If you're contributing to the core design space of the business, you're fine. If your job is adjacent to that space, doing work that AI can now handle, the ground is shifting beneath you. This has always been true of technological change. The difference now is the speed.

The language we use to describe this moment isn't helping. "Vibe coding" gets thrown around a lot, but it's not a serious term. It implies you're programming without understanding, just prompting and hoping. That's not what most people are actually doing.

Think about writing. Nobody calls a novelist a "typist." Typing is the mechanical act. Writing is the creative one. The same distinction exists in software: coding is mechanical, programming is creative. You can outsource the typing without outsourcing the writing. You can outsource the coding without outsourcing the programming.

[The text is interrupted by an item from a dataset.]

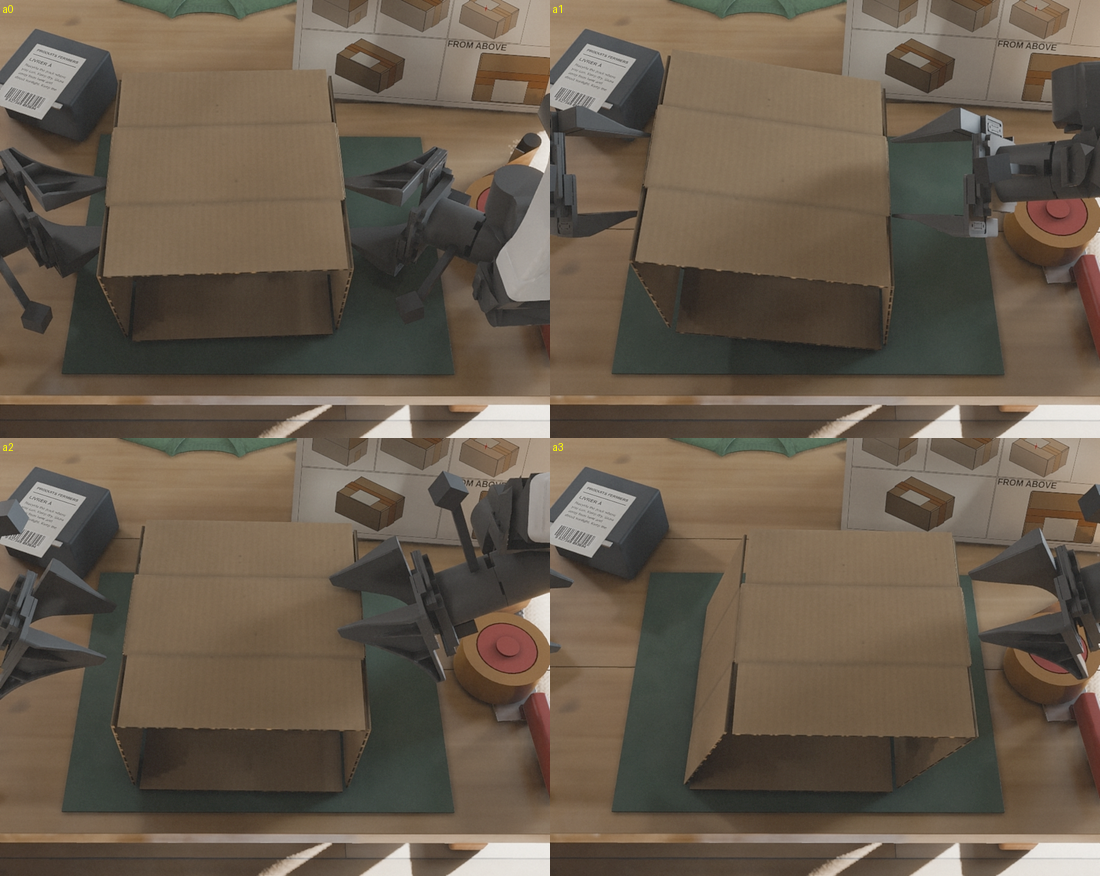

What's emerged is a new layer: using AI to handle the mechanical parts so you can focus on the design space. I'd call this directed programming. You're directing. The AI is executing. You know where you're going. You're still the one driving.

Directed programming is sustainable as long as you stay on your side of the threshold. The moment you lose the ability to reason about the system, you're not directing anymore. You're just prompting.

There's one more conversation happening that I've intentionally left out of this essay.

Some people argue that the future of work is building systems where agents do everything and you focus entirely on judging the quality of their output. You don't direct. You evaluate.

I think this argument deserves serious consideration, but it's a different conversation. Everything I've said up to this point assumes a human in the loop, using AI as a tool. The agent model assumes AI runs autonomously and humans assess outcomes.

That model creates a vacuum. If the agent is doing the work and you're only judging, who owns the result? Who's responsible for the consequences? Where does authorship live?

I'd argue this leads to a fundamental split: AI operates in the design space of what. Humans operate in the design space of why. When AI handles all of the what, the only thing left for humans is the why. The intent. The reason it exists.

But that's a different essay about two different classes of creation. For now, the question is simpler: where does your design space live? And are you the one driving?

Both people in that coffee shop are telling the truth. They're just building different things.

The real question isn't whether AI is good at code. The real question is whether you know where your design space lives, and whether you're still the one directing what happens inside it.